In a phrase of Habermas’s, the political system is increasingly ‘decoupled’ from the traditional measures of everyday life, and Miss Savidge cannot be adequately defined as the victim of one party as opposed to another. She fell instead (and, of course, rose again) on the common ground of the post-war settlement, a ground which is made up of rationalised procedures and methods of administration as much as of any shared policies about, say, the efficacy of the mixed economy or the legitimacy of the welfare state. Miss Savidge’s house stood in the way of an ethos of development and a practice of social planning and calculation which have formed the procedural basis of the welfare state under both Conservative and Labour administrations. Governments have come and gone (at the behest of an electorate oscillating at a rate which itself reflects the situation), but a professionalised conduct of social administration has persisted throughout.

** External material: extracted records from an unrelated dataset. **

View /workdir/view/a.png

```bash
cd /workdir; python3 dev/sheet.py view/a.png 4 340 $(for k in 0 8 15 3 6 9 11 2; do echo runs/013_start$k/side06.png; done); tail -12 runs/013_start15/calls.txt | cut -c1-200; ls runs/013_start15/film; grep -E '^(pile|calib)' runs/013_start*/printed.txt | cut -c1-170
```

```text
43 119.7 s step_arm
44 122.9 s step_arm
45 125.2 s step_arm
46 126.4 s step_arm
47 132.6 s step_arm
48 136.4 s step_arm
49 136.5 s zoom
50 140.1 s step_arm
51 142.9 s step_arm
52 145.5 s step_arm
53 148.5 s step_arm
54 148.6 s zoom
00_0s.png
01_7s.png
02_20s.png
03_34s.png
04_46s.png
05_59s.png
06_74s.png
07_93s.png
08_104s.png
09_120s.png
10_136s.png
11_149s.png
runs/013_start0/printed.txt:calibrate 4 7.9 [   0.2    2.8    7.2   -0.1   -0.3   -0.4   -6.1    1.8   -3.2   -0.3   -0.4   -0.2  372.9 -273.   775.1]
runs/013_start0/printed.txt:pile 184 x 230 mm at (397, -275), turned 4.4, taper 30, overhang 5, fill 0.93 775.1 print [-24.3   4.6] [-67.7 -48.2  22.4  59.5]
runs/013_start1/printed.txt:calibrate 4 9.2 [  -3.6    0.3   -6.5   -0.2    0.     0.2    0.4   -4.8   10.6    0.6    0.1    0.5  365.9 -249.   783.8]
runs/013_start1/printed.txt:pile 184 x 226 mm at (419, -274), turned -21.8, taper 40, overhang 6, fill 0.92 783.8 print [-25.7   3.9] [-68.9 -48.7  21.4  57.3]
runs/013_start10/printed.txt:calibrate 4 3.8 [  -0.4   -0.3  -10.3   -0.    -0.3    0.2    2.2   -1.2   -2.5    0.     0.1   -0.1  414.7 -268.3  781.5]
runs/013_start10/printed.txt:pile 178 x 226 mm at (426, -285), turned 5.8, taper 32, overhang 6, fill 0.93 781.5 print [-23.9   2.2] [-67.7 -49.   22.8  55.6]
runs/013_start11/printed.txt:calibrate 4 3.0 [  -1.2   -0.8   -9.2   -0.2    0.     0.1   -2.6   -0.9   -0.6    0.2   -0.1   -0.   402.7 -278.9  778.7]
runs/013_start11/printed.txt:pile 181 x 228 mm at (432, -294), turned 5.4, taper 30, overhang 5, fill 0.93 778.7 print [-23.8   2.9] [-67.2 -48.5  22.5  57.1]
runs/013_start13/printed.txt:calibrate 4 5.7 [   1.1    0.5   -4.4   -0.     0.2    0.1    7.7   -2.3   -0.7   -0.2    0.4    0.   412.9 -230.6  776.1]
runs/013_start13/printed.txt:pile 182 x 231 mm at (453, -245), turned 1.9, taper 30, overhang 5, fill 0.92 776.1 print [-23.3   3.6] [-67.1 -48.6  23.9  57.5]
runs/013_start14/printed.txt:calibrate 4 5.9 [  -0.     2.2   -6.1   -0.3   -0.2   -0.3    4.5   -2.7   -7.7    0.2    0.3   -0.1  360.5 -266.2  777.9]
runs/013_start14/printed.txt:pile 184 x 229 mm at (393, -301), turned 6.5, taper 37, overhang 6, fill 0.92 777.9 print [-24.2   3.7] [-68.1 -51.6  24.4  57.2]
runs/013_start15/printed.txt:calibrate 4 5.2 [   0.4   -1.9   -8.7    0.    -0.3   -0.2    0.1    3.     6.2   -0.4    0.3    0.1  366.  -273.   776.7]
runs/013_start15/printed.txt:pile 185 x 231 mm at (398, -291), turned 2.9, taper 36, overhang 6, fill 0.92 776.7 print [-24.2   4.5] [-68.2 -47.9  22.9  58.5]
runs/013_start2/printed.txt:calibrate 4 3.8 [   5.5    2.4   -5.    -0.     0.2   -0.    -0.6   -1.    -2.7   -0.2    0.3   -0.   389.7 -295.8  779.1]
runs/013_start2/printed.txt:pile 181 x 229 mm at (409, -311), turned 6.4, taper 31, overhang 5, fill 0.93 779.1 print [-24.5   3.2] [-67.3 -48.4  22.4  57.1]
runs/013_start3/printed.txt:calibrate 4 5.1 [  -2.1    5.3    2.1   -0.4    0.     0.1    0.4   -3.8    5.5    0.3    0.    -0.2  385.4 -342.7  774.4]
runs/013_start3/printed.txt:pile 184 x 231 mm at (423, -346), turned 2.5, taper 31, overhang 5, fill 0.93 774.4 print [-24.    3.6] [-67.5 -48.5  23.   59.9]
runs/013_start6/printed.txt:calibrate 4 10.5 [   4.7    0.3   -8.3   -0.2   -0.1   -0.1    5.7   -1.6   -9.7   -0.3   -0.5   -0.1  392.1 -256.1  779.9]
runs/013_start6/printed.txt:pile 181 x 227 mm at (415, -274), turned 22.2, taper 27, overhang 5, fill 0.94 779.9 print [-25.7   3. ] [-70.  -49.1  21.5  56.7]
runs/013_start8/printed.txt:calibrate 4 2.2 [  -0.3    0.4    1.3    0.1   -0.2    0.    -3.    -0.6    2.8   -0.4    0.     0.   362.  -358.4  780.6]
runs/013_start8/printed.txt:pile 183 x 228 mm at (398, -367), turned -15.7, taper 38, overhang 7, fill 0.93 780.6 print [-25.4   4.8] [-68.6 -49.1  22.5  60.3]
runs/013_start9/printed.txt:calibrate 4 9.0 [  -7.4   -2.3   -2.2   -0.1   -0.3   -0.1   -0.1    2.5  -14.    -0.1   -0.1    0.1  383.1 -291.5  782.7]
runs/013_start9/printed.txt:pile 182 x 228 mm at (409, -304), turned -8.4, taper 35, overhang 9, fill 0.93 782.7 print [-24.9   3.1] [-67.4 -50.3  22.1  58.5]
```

The professionals of this world are almost bound to see the more traditional forms of self-understanding persisting among the citizenry as merely quaint and eccentric, if not more dismissively as obstructive and inadequate to modern reality. While there is always room for an arrogant contempt to develop here, the most frequent manifestation consists of a resigned and pragmatic realism (the bureaucratic sigh which responds to people’s demands by saying that things are always more complicated than that) with which officials draw out and exhaust the discussion and patience of residents’ associations around the country. That this system of planning is less than perfect goes without saying, and Miss Savidge is well stocked with complaints on this score. For anyone who stops to ask she will talk about the callousness of the officials who turned up the Saturday before Christmas (1953) to look at the buildings which they had already decided to pull down—even though this was the first the residents had heard of it. She will mention inconsiderate rules applying to council tenants (no cat or dog unless you have a family, and so on). She will also talk about a general bureaucratic incompetence which, in her experience, made it possible to get a council grant towards the cost of installing a bathroom in a house which was already up for demolition, and which was also evident in the many changes of plan regarding the road development itself. Is it to be a new road with a roundabout, or can the old road be widened, and which local authority (town or country) is to be responsible?
Bureaucratic procedure may indeed be conducted as if its rationality were contained entirely within its own calculations, and in this respect it may well seem to stand impervious: free from any responsibility to the world in which its works eventually materialise. But whatever the appearance, this is obviously not a matter of rationality alone. The system of planning into which Miss Savidge was well caught up by 1969 is characteristic of a welfare state that was both corporatist in character (public discussion and political negotiation simulated in thoroughly institutionalised forms), and caught in the contradictions of its commodifying pact with private capital. More than this, the welfare state has developed through a period of extensive cultural upheaval, and Miss Savidge’s is therefore a story of the times in its discovery of tradition not just in the lifeworld but also in an apparently hopeless contest with modernity. While the dislocation of traditional self-understanding could indeed prepare the way for better possibilities, Miss Savidge stands there as a testimony to another scenario in which the prevailing atmosphere is one of insecurity which develops when extensive cultural dislocation has occurred without any better, or even reasonably meaningful, future coming into view.